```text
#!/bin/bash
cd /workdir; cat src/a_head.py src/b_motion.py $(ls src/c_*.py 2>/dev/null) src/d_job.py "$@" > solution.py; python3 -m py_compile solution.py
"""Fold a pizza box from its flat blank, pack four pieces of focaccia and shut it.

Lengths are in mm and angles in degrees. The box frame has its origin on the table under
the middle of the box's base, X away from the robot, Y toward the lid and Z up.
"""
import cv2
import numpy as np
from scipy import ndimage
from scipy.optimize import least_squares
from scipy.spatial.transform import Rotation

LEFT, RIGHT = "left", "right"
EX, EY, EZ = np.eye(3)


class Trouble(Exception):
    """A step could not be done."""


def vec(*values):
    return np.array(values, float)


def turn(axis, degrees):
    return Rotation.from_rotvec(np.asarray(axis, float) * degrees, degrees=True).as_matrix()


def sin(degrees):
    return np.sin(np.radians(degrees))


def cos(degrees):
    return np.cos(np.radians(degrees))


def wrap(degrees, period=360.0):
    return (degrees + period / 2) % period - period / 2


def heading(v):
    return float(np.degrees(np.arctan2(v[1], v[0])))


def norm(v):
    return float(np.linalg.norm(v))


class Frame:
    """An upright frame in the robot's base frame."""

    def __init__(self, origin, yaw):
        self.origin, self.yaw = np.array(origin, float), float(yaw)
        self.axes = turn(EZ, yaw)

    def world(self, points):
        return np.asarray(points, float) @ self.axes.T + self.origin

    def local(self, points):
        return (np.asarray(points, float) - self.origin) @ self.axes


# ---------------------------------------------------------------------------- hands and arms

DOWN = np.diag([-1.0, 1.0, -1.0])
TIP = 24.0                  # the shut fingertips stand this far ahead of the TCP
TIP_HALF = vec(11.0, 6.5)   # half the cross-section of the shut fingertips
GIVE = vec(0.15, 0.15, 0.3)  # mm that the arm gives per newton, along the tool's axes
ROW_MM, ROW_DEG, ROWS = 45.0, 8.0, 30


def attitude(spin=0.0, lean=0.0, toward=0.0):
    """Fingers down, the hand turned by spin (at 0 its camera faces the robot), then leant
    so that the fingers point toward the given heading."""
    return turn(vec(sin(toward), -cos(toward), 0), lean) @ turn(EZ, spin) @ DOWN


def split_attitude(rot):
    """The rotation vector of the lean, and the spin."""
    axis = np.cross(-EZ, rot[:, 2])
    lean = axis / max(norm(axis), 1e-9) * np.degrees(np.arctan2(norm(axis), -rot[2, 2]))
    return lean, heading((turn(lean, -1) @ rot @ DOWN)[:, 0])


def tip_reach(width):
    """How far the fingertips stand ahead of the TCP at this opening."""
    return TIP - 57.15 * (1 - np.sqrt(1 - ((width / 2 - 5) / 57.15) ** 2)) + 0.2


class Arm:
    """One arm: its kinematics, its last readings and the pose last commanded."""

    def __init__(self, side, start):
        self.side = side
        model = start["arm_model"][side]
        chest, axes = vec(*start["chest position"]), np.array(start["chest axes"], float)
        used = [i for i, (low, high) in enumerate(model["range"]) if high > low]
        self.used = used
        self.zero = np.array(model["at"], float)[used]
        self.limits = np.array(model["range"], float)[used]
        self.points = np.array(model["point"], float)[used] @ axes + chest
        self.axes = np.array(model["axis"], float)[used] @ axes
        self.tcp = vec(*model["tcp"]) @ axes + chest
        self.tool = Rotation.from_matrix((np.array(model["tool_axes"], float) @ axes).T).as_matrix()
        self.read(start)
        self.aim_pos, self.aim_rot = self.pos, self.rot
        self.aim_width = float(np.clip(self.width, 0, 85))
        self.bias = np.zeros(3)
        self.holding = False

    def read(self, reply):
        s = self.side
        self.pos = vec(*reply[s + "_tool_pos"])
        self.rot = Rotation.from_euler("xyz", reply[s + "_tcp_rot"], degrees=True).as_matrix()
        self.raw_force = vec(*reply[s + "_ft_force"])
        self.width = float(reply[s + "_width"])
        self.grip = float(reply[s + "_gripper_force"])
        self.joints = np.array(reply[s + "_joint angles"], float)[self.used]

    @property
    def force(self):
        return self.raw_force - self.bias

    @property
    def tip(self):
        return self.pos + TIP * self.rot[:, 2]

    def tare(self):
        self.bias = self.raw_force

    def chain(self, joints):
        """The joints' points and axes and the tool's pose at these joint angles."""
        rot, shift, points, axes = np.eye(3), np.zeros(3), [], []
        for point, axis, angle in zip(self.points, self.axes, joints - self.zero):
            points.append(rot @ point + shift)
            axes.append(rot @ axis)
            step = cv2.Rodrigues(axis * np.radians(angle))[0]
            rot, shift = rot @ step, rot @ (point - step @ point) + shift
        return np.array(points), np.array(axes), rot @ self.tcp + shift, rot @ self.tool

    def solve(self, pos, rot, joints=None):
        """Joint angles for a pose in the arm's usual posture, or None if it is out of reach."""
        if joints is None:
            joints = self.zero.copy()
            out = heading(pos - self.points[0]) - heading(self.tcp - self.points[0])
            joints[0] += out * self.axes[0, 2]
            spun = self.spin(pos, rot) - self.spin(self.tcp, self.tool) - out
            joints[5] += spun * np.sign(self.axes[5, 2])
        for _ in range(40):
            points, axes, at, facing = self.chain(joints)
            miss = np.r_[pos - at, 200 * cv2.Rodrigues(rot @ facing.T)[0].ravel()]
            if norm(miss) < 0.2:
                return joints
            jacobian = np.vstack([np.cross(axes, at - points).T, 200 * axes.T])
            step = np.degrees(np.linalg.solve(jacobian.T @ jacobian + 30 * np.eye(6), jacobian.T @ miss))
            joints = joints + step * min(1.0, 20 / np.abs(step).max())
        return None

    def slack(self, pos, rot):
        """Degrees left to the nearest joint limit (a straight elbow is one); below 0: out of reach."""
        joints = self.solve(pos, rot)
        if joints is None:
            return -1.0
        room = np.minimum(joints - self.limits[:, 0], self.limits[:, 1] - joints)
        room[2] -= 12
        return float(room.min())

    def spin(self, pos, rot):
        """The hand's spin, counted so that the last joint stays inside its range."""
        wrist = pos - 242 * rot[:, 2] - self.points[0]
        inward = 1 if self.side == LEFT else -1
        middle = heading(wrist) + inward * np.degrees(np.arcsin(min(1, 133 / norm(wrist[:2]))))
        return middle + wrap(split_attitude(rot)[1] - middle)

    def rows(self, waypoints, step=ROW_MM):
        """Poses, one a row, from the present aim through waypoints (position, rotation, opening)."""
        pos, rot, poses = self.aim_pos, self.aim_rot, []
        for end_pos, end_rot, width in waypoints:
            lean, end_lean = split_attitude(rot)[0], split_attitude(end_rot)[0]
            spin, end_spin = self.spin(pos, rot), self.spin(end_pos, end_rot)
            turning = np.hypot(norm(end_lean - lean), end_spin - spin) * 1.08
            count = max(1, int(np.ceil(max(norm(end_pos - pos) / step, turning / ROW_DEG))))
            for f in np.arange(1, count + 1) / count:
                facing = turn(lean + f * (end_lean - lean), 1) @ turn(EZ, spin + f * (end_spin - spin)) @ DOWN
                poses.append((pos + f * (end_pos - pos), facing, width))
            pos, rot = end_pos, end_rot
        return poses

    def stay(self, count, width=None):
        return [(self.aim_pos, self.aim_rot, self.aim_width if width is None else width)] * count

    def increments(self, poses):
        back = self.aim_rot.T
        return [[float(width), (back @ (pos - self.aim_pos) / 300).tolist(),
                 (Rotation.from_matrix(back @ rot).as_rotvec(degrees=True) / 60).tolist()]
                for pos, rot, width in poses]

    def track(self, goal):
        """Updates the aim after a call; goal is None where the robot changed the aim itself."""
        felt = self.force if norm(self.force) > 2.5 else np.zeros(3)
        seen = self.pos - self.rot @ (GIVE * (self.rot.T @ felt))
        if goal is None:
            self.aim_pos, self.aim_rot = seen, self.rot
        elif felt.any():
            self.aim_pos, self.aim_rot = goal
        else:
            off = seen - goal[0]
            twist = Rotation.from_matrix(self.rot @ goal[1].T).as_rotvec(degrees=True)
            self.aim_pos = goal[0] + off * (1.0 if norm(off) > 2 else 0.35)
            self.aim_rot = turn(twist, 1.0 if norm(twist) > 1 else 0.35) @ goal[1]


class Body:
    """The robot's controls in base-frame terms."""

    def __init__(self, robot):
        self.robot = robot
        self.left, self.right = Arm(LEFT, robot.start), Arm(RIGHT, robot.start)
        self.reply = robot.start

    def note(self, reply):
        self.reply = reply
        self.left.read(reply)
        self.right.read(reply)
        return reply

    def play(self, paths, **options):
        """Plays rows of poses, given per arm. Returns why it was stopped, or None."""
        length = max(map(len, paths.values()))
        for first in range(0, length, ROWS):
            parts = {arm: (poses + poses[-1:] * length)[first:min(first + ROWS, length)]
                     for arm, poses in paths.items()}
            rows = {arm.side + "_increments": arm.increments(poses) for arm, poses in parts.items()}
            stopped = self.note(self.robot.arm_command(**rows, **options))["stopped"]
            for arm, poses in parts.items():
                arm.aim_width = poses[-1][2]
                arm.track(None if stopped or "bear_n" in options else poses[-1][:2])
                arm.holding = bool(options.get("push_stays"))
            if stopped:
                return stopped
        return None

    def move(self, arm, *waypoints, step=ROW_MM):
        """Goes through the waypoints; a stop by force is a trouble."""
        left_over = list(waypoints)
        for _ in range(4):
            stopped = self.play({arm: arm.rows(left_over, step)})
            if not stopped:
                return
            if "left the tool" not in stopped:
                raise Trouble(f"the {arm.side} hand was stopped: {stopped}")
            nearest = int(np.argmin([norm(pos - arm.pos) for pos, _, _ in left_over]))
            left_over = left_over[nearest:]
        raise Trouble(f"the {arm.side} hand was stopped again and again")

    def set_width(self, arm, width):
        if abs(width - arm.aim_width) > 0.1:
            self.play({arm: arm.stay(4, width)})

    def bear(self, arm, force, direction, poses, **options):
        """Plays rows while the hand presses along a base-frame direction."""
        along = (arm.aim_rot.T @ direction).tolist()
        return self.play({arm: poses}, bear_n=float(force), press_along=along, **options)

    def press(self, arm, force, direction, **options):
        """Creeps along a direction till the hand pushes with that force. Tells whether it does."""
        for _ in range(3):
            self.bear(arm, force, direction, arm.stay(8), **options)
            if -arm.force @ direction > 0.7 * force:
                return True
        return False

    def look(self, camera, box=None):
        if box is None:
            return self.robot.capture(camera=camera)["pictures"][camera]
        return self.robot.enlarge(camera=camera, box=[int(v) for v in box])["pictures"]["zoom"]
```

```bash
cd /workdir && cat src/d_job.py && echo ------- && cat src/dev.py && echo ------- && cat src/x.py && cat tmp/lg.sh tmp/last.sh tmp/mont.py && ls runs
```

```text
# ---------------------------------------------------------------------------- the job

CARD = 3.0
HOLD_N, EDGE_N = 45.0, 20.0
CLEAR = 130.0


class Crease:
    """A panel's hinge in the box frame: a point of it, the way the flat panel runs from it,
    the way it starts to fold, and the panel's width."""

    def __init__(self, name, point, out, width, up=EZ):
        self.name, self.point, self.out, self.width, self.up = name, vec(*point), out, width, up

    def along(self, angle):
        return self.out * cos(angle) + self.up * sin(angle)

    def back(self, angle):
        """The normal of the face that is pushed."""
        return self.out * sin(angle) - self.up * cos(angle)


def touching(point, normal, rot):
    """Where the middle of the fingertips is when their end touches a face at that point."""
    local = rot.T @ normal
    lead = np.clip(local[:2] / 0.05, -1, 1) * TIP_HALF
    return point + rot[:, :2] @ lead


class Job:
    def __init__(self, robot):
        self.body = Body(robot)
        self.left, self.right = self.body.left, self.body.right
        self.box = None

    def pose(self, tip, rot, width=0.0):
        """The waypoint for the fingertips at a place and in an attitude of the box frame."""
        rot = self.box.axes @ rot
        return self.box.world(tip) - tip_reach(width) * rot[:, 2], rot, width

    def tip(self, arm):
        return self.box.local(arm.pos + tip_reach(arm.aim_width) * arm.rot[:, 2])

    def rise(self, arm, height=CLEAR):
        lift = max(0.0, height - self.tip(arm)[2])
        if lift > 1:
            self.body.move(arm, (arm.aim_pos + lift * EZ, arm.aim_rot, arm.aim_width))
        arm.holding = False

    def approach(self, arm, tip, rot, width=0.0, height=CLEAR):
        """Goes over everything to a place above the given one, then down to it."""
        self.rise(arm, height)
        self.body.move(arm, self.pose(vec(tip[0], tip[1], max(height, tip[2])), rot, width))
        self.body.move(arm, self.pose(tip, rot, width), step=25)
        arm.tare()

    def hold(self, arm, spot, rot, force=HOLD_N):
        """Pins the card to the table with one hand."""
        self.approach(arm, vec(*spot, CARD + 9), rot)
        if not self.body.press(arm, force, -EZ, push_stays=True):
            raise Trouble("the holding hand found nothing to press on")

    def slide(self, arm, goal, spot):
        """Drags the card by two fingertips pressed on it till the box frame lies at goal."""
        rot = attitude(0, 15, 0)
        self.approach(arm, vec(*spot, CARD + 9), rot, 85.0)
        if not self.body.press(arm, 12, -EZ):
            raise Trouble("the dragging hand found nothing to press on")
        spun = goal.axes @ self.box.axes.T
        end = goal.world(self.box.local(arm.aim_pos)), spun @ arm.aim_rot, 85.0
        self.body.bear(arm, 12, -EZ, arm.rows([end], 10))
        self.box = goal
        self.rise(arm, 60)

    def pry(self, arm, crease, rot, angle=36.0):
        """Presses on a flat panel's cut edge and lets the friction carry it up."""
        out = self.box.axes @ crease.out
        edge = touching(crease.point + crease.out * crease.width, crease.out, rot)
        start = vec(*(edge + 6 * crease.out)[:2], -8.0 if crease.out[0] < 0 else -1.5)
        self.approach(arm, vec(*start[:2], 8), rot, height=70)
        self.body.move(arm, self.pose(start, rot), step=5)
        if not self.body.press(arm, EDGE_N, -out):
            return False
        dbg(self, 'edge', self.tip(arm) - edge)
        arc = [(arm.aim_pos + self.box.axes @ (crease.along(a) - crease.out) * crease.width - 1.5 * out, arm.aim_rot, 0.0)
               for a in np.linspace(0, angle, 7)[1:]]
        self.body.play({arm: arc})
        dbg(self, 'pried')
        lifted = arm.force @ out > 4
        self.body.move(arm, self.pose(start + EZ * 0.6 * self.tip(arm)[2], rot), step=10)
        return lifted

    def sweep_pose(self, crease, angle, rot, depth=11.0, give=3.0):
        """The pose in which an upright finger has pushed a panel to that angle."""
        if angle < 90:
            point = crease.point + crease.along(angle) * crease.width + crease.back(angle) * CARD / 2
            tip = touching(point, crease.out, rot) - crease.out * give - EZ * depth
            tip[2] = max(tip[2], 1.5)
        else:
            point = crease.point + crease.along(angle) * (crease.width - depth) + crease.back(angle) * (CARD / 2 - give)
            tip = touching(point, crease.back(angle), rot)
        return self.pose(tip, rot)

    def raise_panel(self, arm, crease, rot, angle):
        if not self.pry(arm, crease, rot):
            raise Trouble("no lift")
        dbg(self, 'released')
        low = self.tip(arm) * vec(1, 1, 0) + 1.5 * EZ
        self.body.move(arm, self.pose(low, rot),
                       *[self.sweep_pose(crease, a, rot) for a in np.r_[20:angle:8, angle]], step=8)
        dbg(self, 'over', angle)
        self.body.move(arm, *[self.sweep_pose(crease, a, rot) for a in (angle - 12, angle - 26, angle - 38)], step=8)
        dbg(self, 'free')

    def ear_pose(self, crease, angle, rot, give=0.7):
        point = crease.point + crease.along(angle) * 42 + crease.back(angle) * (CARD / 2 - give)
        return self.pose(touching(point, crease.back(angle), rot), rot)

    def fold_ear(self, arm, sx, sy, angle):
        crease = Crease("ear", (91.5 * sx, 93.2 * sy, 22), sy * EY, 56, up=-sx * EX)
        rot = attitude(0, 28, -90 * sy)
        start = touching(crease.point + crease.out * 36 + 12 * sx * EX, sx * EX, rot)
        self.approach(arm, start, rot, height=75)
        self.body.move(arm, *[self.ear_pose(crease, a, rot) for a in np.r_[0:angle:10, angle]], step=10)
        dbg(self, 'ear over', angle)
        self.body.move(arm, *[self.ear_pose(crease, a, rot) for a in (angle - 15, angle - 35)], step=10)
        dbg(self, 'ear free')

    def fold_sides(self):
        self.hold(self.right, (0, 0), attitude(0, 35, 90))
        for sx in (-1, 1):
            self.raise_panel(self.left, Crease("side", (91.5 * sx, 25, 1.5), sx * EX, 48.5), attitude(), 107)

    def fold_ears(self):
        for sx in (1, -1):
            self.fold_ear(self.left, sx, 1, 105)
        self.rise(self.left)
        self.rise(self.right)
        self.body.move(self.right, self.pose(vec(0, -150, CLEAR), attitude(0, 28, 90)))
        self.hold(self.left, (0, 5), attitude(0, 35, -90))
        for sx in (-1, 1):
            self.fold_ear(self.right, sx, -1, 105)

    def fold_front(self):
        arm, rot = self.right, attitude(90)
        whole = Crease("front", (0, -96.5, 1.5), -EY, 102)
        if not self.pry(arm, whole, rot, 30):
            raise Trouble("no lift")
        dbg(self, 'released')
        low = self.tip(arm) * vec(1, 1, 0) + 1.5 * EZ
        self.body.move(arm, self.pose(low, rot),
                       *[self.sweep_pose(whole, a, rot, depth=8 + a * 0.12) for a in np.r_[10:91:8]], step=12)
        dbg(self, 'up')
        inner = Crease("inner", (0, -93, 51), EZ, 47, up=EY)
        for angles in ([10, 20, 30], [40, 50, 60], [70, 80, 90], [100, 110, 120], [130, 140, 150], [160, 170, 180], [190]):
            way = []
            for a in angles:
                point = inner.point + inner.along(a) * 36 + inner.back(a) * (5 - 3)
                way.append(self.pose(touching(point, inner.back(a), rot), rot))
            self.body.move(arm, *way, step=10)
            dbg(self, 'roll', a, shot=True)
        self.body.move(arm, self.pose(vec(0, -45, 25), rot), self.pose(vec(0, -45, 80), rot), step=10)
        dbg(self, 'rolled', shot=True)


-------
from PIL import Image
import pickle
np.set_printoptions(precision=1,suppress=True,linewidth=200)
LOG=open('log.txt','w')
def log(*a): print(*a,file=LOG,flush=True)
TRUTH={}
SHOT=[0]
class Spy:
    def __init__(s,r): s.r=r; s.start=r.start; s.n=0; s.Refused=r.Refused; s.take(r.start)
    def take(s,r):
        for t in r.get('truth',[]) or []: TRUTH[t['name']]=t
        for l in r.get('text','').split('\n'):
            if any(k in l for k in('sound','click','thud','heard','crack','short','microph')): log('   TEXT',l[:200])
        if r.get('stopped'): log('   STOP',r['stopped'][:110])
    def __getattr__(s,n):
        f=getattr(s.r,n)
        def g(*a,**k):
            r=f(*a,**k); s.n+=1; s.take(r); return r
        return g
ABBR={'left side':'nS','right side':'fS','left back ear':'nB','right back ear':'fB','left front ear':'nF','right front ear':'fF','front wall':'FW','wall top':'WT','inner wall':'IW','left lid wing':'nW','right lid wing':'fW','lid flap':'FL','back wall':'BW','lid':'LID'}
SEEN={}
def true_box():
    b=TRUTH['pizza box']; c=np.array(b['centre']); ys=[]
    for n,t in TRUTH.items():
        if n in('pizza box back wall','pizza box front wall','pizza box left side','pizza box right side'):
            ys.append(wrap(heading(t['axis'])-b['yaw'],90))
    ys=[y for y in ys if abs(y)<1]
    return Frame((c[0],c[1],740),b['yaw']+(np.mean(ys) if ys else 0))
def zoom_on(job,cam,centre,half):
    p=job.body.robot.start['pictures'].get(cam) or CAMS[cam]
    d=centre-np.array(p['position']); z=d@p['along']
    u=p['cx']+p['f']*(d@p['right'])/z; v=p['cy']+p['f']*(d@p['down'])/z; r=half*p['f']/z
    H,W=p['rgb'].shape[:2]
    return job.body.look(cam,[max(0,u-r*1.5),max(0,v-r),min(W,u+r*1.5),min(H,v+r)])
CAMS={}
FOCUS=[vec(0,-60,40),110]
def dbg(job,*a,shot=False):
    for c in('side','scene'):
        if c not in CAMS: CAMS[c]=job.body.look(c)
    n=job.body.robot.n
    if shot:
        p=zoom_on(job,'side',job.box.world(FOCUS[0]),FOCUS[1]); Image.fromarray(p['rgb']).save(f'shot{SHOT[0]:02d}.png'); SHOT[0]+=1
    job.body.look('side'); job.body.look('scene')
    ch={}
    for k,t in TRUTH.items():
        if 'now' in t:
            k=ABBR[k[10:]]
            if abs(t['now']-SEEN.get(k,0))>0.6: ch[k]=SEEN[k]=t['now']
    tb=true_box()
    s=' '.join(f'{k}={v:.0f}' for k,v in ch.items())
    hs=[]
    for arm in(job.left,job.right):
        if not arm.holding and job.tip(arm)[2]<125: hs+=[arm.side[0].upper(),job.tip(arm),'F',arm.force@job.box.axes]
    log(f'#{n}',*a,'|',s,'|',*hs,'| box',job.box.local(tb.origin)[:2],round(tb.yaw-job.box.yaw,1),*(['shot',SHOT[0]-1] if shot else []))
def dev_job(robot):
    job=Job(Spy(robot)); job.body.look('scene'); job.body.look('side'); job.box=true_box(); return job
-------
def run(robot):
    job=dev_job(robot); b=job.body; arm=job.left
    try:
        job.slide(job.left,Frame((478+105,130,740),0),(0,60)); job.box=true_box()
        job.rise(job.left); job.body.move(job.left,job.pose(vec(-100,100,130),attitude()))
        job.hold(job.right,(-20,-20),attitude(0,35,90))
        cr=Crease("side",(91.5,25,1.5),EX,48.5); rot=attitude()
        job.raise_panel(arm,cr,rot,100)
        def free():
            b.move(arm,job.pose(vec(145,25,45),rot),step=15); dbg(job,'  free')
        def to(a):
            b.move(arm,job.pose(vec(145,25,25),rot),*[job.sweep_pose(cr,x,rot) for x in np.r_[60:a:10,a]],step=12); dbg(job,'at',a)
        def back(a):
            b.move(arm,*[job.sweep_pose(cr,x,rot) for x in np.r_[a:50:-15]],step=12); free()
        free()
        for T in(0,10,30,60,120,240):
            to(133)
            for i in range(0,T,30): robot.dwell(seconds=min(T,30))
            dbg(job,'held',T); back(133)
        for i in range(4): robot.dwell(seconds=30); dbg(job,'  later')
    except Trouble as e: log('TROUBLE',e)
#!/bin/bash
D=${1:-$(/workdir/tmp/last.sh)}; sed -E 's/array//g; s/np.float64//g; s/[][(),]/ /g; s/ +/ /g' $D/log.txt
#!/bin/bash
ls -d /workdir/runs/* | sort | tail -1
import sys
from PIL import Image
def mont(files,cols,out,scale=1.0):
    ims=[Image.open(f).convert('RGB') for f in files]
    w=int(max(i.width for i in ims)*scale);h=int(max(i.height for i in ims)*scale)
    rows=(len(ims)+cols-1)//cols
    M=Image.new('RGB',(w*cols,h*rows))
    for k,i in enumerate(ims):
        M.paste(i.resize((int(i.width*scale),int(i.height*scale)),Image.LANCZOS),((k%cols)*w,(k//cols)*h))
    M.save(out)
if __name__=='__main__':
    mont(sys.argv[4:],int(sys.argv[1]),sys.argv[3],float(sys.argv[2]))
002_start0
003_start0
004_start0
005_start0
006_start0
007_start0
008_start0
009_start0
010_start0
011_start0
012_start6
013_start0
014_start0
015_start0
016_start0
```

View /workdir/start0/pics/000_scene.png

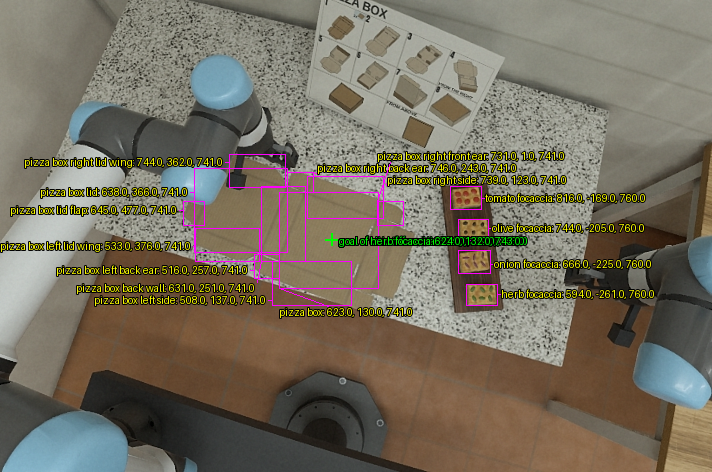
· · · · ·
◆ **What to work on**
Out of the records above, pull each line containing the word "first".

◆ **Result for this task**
        for first in range(0, length, ROWS):
            parts = {arm: (poses + poses[-1:] * length)[first:min(first + ROWS, length)]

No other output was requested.